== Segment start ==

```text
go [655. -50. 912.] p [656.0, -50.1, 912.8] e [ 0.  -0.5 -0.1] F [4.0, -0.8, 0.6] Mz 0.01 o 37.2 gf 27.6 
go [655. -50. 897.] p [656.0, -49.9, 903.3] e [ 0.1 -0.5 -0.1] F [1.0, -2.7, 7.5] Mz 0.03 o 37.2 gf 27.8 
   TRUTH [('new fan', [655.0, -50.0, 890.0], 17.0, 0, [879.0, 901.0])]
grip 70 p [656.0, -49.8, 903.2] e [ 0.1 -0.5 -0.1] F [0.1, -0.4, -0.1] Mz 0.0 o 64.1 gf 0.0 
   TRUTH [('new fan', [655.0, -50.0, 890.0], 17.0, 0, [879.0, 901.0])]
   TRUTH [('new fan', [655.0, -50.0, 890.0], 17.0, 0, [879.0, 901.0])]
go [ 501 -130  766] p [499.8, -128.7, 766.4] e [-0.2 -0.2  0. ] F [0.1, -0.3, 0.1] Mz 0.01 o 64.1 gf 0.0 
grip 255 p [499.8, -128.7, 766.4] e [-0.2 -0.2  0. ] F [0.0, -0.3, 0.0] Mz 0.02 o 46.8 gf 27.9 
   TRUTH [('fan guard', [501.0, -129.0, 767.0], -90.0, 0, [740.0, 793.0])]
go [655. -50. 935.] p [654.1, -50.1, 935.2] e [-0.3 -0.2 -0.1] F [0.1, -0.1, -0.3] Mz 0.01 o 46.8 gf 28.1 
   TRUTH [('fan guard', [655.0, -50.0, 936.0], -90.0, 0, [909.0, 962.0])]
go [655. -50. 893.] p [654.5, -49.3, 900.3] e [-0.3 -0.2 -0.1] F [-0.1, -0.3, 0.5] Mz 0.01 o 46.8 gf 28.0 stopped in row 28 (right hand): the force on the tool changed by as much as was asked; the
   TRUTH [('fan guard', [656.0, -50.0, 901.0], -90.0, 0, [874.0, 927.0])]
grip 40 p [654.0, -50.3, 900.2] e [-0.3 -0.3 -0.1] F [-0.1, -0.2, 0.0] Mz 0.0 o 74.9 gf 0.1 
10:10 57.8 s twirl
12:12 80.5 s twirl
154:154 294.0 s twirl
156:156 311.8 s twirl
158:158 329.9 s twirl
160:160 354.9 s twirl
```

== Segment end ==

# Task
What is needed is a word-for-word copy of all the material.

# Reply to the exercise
```text
go [655. -50. 912.] p [656.0, -50.1, 912.8] e [ 0.  -0.5 -0.1] F [4.0, -0.8, 0.6] Mz 0.01 o 37.2 gf 27.6 
go [655. -50. 897.] p [656.0, -49.9, 903.3] e [ 0.1 -0.5 -0.1] F [1.0, -2.7, 7.5] Mz 0.03 o 37.2 gf 27.8 
   TRUTH [('new fan', [655.0, -50.0, 890.0], 17.0, 0, [879.0, 901.0])]
grip 70 p [656.0, -49.8, 903.2] e [ 0.1 -0.5 -0.1] F [0.1, -0.4, -0.1] Mz 0.0 o 64.1 gf 0.0 
   TRUTH [('new fan', [655.0, -50.0, 890.0], 17.0, 0, [879.0, 901.0])]
   TRUTH [('new fan', [655.0, -50.0, 890.0], 17.0, 0, [879.0, 901.0])]
go [ 501 -130  766] p [499.8, -128.7, 766.4] e [-0.2 -0.2  0. ] F [0.1, -0.3, 0.1] Mz 0.01 o 64.1 gf 0.0 
grip 255 p [499.8, -128.7, 766.4] e [-0.2 -0.2  0. ] F [0.0, -0.3, 0.0] Mz 0.02 o 46.8 gf 27.9 
   TRUTH [('fan guard', [501.0, -129.0, 767.0], -90.0, 0, [740.0, 793.0])]
go [655. -50. 935.] p [654.1, -50.1, 935.2] e [-0.3 -0.2 -0.1] F [0.1, -0.1, -0.3] Mz 0.01 o 46.8 gf 28.1 
   TRUTH [('fan guard', [655.0, -50.0, 936.0], -90.0, 0, [909.0, 962.0])]
go [655. -50. 893.] p [654.5, -49.3, 900.3] e [-0.3 -0.2 -0.1] F [-0.1, -0.3, 0.5] Mz 0.01 o 46.8 gf 28.0 stopped in row 28 (right hand): the force on the tool changed by as much as was asked; the
   TRUTH [('fan guard', [656.0, -50.0, 901.0], -90.0, 0, [874.0, 927.0])]
grip 40 p [654.0, -50.3, 900.2] e [-0.3 -0.3 -0.1] F [-0.1, -0.2, 0.0] Mz 0.0 o 74.9 gf 0.1 
10:10 57.8 s twirl
12:12 80.5 s twirl
154:154 294.0 s twirl
156:156 311.8 s twirl
158:158 329.9 s twirl
160:160 354.9 s twirl
```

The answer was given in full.